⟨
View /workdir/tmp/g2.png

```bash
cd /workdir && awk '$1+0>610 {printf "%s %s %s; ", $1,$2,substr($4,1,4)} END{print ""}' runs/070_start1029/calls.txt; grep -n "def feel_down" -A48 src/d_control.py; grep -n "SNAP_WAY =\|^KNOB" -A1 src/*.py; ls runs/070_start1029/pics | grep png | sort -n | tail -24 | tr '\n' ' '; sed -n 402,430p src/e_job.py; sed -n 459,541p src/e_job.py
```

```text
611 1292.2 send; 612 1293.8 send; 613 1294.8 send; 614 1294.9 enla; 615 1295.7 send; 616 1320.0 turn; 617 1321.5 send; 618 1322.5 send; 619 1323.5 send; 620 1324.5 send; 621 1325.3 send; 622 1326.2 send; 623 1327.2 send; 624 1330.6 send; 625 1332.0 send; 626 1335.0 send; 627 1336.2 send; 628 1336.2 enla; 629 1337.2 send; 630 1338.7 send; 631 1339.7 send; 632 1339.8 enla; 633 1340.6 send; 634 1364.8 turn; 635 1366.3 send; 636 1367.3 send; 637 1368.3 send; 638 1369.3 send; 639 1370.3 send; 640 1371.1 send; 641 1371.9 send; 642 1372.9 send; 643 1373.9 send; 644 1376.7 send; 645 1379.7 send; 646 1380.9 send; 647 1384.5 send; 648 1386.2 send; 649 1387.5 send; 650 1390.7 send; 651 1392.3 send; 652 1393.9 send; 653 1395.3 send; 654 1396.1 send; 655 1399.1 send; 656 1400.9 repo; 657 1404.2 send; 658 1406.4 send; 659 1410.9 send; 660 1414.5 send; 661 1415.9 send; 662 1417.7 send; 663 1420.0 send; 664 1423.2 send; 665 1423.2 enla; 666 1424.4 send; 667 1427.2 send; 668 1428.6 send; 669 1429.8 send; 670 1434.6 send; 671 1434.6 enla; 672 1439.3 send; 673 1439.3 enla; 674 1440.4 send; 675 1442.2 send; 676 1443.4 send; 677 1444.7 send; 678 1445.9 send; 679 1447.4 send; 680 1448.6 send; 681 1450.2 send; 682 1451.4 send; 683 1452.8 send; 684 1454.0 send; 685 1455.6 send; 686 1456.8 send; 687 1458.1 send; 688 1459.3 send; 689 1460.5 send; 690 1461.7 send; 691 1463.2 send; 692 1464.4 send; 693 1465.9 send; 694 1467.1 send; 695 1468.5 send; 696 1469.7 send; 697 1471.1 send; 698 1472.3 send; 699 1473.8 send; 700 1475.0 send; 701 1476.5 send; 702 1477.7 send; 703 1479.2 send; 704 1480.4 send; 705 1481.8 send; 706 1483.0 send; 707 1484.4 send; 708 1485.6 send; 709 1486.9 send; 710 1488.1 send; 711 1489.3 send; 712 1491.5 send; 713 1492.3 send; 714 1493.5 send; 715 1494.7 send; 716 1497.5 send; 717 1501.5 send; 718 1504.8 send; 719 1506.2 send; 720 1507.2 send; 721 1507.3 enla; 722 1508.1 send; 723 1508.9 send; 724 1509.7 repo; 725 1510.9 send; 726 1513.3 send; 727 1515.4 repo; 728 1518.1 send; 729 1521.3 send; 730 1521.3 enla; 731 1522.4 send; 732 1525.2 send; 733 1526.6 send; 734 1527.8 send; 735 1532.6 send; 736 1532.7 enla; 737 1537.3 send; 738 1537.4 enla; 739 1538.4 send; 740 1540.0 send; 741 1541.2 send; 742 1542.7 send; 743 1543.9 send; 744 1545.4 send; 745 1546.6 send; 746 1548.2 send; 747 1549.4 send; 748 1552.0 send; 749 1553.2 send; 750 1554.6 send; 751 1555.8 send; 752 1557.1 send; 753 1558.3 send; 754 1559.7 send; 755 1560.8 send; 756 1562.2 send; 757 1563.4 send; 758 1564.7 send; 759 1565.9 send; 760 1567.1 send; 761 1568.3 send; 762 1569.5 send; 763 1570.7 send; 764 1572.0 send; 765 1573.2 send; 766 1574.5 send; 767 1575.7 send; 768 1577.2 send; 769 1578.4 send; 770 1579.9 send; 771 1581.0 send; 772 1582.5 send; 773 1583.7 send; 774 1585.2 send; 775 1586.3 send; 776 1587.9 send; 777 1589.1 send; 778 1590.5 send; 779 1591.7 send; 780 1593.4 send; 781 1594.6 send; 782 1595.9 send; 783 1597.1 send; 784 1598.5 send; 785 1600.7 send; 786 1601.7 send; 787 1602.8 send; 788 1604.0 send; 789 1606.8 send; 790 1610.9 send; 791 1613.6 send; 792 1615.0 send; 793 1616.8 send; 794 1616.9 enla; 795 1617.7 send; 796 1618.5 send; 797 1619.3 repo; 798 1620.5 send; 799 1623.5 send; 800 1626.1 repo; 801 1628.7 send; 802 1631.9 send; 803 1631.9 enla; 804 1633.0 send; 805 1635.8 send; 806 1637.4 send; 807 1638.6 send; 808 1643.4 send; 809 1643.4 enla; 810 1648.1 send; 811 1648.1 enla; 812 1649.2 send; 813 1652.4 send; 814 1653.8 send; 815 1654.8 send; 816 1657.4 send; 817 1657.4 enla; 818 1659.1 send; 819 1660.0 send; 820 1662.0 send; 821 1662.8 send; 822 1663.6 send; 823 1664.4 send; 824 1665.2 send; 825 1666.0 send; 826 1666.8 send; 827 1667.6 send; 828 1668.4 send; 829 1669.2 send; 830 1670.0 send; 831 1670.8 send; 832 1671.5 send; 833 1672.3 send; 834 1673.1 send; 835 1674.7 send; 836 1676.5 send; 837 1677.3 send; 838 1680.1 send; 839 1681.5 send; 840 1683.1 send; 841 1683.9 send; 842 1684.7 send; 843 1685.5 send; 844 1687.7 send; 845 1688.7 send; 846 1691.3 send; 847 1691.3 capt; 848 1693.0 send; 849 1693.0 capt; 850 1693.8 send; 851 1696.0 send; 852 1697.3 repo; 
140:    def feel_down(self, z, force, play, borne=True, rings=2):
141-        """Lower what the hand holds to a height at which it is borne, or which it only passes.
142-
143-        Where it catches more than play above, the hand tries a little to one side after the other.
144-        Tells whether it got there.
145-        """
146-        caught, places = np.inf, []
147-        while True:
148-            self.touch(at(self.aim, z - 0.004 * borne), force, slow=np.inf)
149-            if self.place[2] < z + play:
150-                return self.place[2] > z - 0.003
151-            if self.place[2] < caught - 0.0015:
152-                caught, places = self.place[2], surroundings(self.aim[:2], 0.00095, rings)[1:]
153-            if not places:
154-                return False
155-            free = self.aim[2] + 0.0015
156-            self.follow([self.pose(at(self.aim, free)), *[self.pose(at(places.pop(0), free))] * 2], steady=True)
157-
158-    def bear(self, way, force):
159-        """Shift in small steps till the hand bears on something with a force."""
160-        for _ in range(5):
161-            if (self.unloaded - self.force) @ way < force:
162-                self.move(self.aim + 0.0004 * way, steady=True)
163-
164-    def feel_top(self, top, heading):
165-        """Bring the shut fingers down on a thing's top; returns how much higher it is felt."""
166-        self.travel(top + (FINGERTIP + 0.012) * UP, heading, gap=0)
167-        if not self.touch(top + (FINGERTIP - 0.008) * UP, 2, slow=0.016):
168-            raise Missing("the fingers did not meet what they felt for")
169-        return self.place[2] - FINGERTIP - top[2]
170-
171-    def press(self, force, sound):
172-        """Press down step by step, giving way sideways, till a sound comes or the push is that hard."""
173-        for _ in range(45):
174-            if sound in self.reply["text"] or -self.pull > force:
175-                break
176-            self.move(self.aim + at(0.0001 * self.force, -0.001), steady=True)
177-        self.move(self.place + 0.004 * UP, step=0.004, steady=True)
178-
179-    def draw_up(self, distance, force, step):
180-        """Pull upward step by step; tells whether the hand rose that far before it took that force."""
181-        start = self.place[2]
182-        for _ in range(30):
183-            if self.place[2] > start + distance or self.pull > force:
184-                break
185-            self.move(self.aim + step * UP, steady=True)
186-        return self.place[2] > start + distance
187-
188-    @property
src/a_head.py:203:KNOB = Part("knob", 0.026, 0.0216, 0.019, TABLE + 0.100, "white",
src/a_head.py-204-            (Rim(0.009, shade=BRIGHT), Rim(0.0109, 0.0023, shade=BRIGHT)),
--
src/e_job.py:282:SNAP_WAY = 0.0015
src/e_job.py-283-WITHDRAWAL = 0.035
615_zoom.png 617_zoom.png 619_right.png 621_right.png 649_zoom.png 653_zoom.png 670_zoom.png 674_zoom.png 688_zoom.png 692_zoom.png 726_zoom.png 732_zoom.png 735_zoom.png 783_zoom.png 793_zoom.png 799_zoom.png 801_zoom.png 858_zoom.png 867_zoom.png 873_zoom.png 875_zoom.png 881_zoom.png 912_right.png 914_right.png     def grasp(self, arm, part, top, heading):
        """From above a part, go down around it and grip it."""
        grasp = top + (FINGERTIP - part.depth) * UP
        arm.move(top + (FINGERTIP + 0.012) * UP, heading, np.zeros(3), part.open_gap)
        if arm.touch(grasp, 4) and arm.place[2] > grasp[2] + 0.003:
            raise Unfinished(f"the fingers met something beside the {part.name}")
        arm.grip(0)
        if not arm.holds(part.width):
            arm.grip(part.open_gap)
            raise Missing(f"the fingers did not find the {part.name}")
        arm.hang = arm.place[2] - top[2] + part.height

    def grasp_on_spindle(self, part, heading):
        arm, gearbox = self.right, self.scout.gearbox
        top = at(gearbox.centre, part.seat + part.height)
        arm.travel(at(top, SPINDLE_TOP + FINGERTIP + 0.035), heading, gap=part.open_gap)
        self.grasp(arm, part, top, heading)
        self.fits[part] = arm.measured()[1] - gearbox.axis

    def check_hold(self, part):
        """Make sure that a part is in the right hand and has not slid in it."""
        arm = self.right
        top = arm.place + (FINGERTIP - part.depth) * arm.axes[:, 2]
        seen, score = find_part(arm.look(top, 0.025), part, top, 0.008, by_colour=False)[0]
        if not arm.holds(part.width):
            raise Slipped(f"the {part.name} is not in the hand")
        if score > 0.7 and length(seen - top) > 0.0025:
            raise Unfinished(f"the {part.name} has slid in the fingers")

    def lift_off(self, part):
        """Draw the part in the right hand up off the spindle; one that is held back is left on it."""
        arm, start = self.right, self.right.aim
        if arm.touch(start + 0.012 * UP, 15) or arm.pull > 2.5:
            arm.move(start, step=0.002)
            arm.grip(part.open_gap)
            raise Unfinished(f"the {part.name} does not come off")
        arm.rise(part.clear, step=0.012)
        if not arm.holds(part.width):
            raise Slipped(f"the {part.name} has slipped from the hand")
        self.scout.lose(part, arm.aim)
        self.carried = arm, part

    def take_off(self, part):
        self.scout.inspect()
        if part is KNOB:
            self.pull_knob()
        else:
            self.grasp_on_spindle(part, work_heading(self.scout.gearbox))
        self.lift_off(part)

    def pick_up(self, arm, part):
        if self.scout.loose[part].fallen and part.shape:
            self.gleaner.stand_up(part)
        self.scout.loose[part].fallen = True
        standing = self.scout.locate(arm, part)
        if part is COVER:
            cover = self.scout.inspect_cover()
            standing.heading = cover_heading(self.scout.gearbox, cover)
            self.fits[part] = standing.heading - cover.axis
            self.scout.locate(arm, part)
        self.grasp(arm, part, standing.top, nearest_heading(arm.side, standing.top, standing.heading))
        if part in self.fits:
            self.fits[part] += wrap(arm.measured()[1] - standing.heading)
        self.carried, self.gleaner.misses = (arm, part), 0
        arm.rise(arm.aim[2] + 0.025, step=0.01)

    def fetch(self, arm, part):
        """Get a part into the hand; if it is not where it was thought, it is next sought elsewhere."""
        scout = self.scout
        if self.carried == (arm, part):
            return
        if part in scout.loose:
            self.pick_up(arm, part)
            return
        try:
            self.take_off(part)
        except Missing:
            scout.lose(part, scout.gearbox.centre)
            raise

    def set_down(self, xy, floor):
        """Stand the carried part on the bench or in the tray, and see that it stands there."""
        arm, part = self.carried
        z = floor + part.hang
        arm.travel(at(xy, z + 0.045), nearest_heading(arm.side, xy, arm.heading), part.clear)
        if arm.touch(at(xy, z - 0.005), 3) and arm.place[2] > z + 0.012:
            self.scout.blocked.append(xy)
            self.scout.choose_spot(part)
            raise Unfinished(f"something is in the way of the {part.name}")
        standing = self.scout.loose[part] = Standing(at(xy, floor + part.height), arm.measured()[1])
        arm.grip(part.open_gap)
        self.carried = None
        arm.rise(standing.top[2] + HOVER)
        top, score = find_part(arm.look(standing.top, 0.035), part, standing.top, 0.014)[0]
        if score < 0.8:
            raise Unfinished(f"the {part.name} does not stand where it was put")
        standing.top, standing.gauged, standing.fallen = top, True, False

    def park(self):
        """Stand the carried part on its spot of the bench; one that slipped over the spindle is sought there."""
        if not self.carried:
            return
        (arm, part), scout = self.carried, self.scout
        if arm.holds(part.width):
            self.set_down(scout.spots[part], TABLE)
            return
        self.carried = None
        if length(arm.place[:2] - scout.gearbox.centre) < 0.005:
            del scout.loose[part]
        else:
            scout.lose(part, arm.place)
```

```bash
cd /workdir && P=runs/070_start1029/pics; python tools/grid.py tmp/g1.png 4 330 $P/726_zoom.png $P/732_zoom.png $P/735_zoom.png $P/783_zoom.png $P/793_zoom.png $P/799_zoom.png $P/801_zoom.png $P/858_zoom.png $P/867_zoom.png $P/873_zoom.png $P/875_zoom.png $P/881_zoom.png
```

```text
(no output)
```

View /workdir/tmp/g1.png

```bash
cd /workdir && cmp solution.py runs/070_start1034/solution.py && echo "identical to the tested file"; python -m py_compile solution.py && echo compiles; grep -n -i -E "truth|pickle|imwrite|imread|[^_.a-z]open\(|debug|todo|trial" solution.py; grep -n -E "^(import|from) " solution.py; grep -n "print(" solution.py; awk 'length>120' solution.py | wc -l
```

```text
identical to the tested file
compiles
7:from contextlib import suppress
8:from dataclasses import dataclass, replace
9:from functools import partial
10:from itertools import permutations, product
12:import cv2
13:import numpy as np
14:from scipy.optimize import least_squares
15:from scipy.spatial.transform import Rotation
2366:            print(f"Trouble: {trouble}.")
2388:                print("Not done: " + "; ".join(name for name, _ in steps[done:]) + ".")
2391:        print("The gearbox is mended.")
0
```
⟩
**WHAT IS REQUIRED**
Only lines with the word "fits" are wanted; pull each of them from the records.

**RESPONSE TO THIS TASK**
        self.fits[part] = arm.measured()[1] - gearbox.axis
            self.fits[part] = standing.heading - cover.axis
        if part in self.fits:
            self.fits[part] += wrap(arm.measured()[1] - standing.heading)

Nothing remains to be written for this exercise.